Il y a deux genres d'expérience intérieure : la savoureuse et l'aride.J'en ai parlé à plusieurs reprises. Comme de la question de la stabilisation de l'expérience.
Les deux expériences, l'affective et la cognitive, peuvent et doivent se nourrir. Mais la plupart des méditants l'ignorent, et il est vrai que la chose est difficile. Nous avons besoin de l'aide de maîtres, de gens comme nous, mais qui ont de l'expérience. Non pour décider à notre place, mais pour nous faire partager leur expérience, leurs erreurs, leurs conseils.
Or, Dominique Tronc vient de publier le second volume des Expériences mystiques en Occident. Quel rapport, me demanderez-vous ? Ou encore : à quoi bon un livre de plus sur les Pères de l’Église et Maître Eckhart ? Détrompez-vous. Ce livre porte sur de nombreux mystiques, mais inconnus. Notamment une tradition de méditation française qui a vécut au XVIIè siècle, avec des maîtres comme Pierre de Poitiers, Jean-François de Reims, Maximilien de Bernezay, Jean de Saint-Samson ou Martial d'Etampes. Des gars bien de chez nous. Une vraie tradition de méditation, certes engoncée dans le piétisme, le dolorisme et le dogmatisme religieux, mais bien vivante. Et surtout précieuse, utile, actuelle. Des gens d'ici qui ont vécu des vies de méditation, des passionnés de l'instant présent, des fous du silence intérieur, fins observateurs des pièges de la vie mystique. Je les place au même niveau que maints grands méditants du Tibet, même si le contexte est, certes, celui d'une religion qui recouvrait les esprits d'une chape de plomb. Mais cet handicap est largement compensé par le fait qu'ils s'expriment en français, notre langue, de fort belle façon, et qu'ils sont nos ancêtres. En outre ils témoignent de l’universalité de l'expérience mystique, de sa rationalité. D'autres hommes, d'autres femmes, il y a à peine trois cent ans, ont vécu là où vous vivez, ont connus vos ancêtres, et ont vécu une vie de profondeur qui peut encore vous parler. Il n'y a pas que le saucisson, le pinard et les produits du terroir ! Il y a aussi une tradition de méditation. Une vraie, qui rassemble l'expérience de plusieurs générations. Et des instructions explicites pour la vie de tous les jours, pour les vrais problèmes des vrais gens comme vous et moi. Dans les milieux spirituels, il y a ce préjuger de répéter sans cesse "En Occident on ne peut pas comprendre..." ; "c'est si éloigné de la mentalité occidentale..." ; "pour un mental d'occidental, c'est impossible..." ; "les Occidentaux, à cause de leur esprit cartésien...". Préjugés ignobles ! Ignorance crasse ! Il y a eu des maîtres de méditation contemporains de Descartes. Par exemple Benoît de Canfield qui vécût à Montmartre. Oui, Montmartre. Et Jean de Saint-Samnson, qui jouait de l'orgue dans l'eglise Saint-Eustache. Oui, vous avez bien lu : l'église à côté du Forum des Halles à Paris.

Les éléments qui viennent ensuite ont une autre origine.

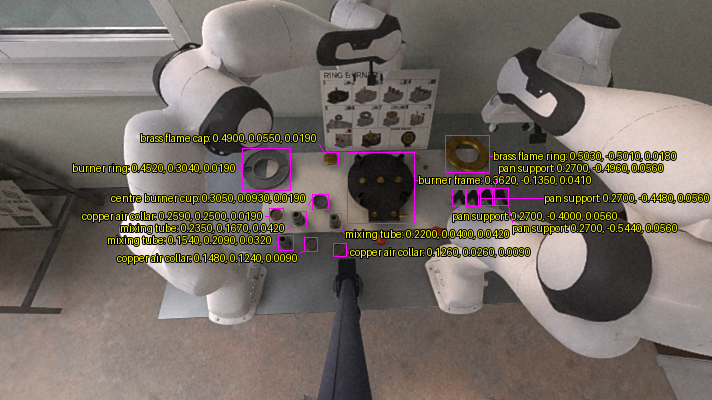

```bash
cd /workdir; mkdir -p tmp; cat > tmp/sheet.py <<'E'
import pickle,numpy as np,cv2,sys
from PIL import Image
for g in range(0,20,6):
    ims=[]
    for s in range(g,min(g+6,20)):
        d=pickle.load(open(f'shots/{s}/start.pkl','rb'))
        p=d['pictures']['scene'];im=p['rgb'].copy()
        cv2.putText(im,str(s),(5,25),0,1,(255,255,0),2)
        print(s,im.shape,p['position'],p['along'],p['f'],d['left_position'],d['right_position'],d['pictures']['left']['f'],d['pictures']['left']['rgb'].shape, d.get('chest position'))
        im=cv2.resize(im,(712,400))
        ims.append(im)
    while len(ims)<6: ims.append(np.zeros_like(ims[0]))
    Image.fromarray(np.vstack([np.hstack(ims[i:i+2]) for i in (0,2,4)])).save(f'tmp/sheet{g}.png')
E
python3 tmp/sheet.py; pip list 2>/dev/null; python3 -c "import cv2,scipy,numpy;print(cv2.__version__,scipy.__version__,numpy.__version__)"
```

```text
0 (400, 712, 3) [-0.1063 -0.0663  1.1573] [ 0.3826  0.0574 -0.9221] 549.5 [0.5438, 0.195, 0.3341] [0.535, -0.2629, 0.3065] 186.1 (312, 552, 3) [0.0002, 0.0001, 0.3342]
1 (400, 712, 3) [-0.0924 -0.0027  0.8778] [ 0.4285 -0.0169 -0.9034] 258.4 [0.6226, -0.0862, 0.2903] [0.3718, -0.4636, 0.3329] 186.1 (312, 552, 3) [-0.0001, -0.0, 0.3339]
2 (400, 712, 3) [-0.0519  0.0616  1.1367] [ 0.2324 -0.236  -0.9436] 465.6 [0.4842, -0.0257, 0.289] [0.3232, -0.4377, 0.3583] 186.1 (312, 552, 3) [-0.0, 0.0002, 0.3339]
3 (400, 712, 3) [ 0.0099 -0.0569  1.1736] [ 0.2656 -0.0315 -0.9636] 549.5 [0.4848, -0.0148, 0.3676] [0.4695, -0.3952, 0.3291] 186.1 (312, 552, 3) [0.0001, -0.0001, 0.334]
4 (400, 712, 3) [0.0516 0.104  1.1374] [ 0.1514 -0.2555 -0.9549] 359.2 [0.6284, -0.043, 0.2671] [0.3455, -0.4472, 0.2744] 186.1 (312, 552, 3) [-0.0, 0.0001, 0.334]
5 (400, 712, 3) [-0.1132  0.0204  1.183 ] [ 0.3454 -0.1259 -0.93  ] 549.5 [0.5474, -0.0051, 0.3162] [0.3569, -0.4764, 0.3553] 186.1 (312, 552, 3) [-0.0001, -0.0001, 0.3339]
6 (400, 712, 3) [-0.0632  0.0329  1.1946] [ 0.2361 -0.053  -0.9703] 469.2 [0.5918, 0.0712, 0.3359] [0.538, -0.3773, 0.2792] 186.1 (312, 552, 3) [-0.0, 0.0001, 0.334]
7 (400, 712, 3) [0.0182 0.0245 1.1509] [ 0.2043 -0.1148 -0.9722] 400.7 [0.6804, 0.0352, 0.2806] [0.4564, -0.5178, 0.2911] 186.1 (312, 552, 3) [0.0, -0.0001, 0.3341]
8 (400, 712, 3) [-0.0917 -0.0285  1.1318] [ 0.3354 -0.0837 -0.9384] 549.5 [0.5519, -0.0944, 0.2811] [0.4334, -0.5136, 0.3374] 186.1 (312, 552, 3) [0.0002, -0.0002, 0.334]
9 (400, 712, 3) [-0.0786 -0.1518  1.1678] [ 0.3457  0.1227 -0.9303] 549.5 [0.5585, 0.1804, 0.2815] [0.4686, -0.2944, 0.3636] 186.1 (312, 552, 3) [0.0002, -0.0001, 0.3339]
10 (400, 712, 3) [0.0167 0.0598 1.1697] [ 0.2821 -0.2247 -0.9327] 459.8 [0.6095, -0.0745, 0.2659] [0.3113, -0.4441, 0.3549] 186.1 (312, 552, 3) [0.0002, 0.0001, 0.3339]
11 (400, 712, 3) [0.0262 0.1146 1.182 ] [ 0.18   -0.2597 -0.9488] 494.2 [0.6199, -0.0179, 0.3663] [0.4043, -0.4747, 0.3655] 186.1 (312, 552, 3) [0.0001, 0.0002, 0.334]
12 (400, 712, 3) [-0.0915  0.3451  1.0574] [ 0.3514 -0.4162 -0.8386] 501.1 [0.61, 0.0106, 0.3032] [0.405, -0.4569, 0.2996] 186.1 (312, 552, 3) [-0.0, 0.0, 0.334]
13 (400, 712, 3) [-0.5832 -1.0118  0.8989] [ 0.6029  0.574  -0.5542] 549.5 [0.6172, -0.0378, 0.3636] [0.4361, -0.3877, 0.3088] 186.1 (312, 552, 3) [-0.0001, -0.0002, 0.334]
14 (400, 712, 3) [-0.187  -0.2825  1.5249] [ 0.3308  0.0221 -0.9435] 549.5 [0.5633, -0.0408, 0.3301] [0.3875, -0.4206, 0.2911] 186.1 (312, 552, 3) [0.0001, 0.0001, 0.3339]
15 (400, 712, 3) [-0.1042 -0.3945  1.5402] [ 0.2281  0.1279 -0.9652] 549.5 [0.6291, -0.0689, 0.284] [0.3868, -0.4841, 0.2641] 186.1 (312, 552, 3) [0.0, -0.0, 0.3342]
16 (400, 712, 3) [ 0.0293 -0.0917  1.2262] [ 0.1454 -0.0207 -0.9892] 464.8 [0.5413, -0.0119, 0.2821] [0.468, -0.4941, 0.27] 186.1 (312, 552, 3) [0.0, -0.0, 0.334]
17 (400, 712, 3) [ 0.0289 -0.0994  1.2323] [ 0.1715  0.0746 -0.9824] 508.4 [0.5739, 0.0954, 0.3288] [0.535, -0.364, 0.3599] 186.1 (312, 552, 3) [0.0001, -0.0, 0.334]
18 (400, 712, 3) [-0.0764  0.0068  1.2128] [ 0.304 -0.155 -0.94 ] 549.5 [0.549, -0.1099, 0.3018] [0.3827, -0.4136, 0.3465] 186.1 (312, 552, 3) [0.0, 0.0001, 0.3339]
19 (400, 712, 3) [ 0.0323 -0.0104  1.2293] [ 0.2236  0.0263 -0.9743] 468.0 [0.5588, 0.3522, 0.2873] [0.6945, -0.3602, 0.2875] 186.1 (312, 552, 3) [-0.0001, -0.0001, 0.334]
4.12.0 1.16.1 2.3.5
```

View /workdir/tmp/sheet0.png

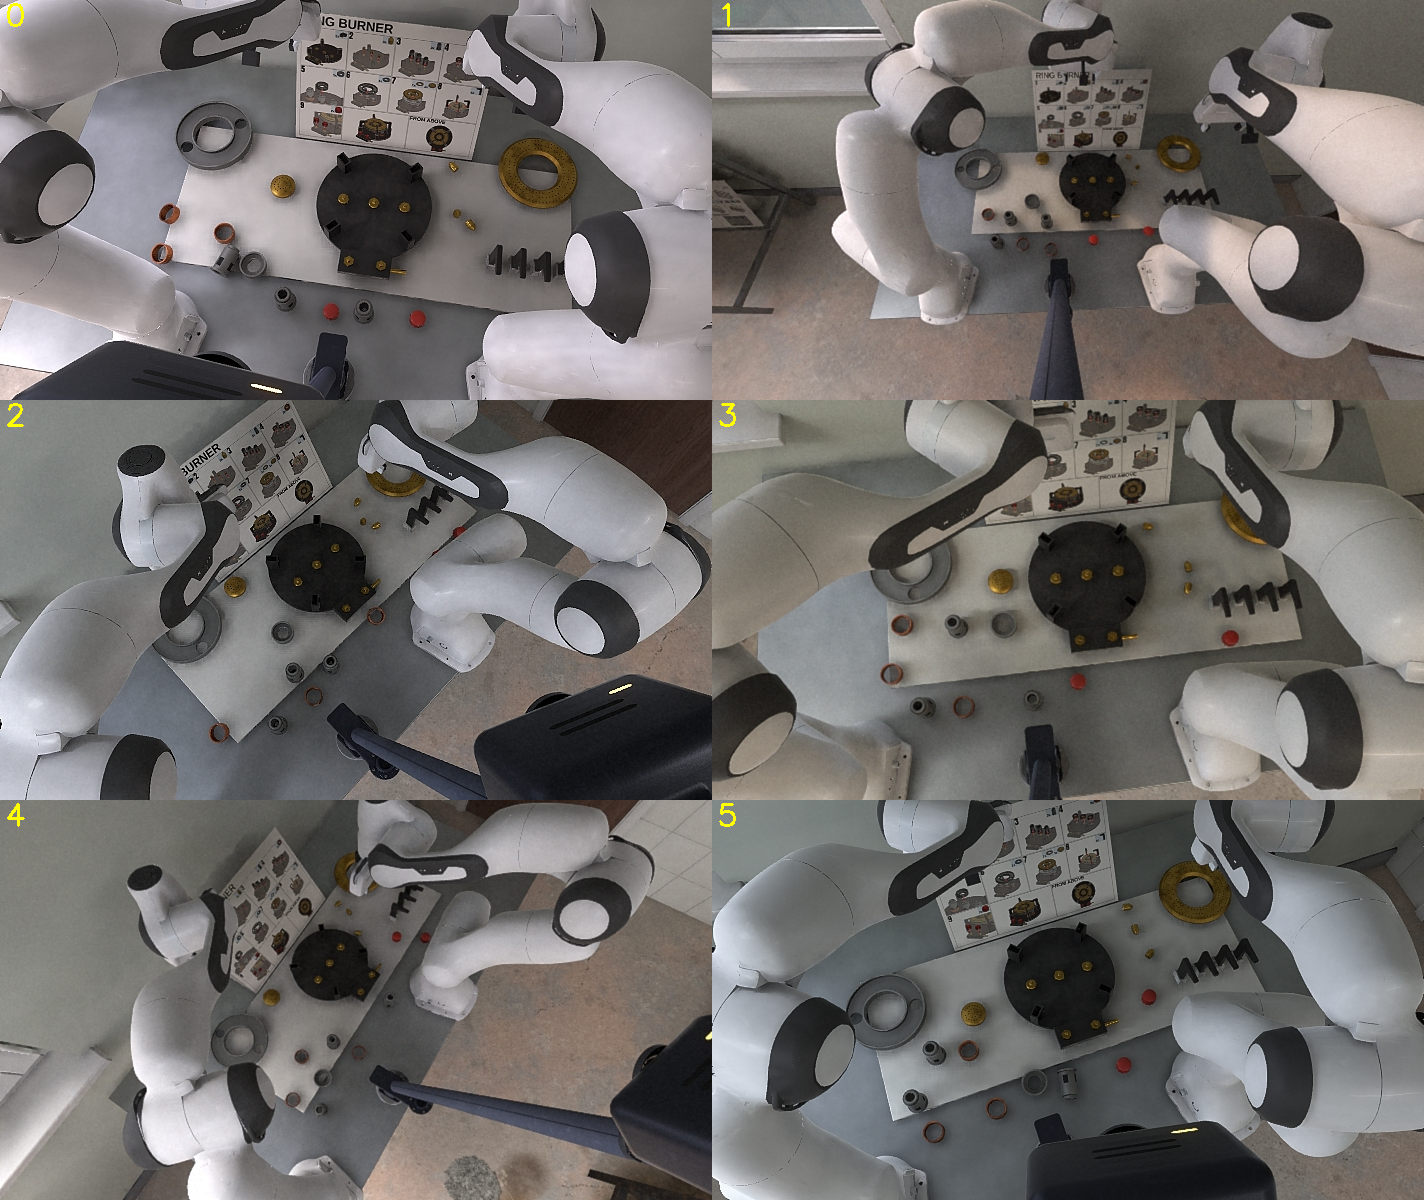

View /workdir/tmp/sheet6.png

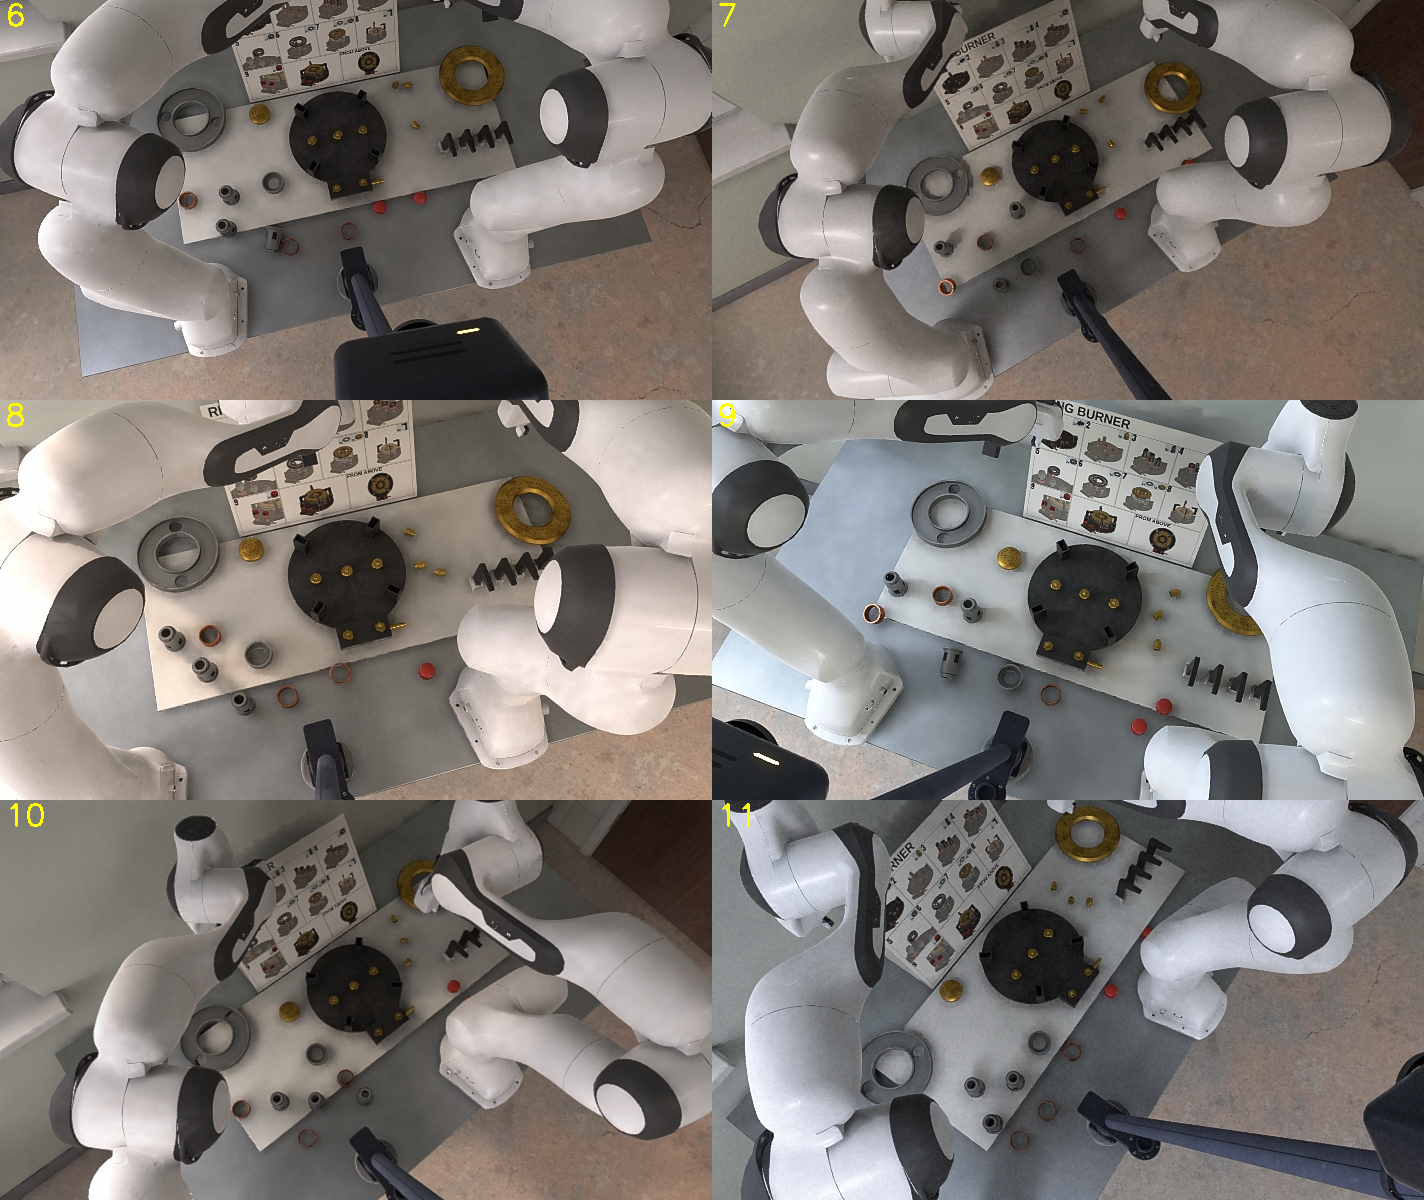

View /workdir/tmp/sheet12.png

Lisons un passage d'un élève de Benoît de Canfiel, Martial d'Etampes (mort en 1635) :
"Il faut passer au travers des images, objets, distractions et diverses pensées qui se présenterot à notre pauvre esprit pour détourner notre vue de Diue, et demeurer fixes en ce simple regard tant qu'il nous sera possible, sans pourtant nous forcer, ni violenter la tête, ni l'estomac ; et pour pratiquer ceci plus facilement, il faut jeter les yeux de l'esprit sur la grandeur de Dieu (...) particulièrement sur son amour (...) comprenant telles perfections seulement en bloc, et sans aucune spéculation ou distinction, les admirant et contemplant simplement au plus intérieur de notre âme. Ce regard doit être accompagné d'une grande révérence, qui causera une douceur en notre intérieur et un silence de notre esprit, dans lequel nous devons demeurer tant qu'il durera" (p. 307).
Le but est ici de s'absorber en Dieu, vingt-quatre heures sur vingt-quatre. "Dieu" n'est pas un article de foi ou une vague construction imaginaire, mais l'expérience de notre vraie nature. Inutile de croire au dogmes chrétiens pour entendre ce que ces méditants ont à nous dire. Peut-être même sommes-nous mieux à même de recevoir leur enseignement si nous avons pris acte que nous vivions dans un monde absurde, désenchanté, si nous ne croyons plus aux sirènes du surnaturel.
Remercions donc Dominique Tronc pour ce travail qui nous permet d’accéder à ce trésor qui gît sous nos pieds, mais que nous ignorons.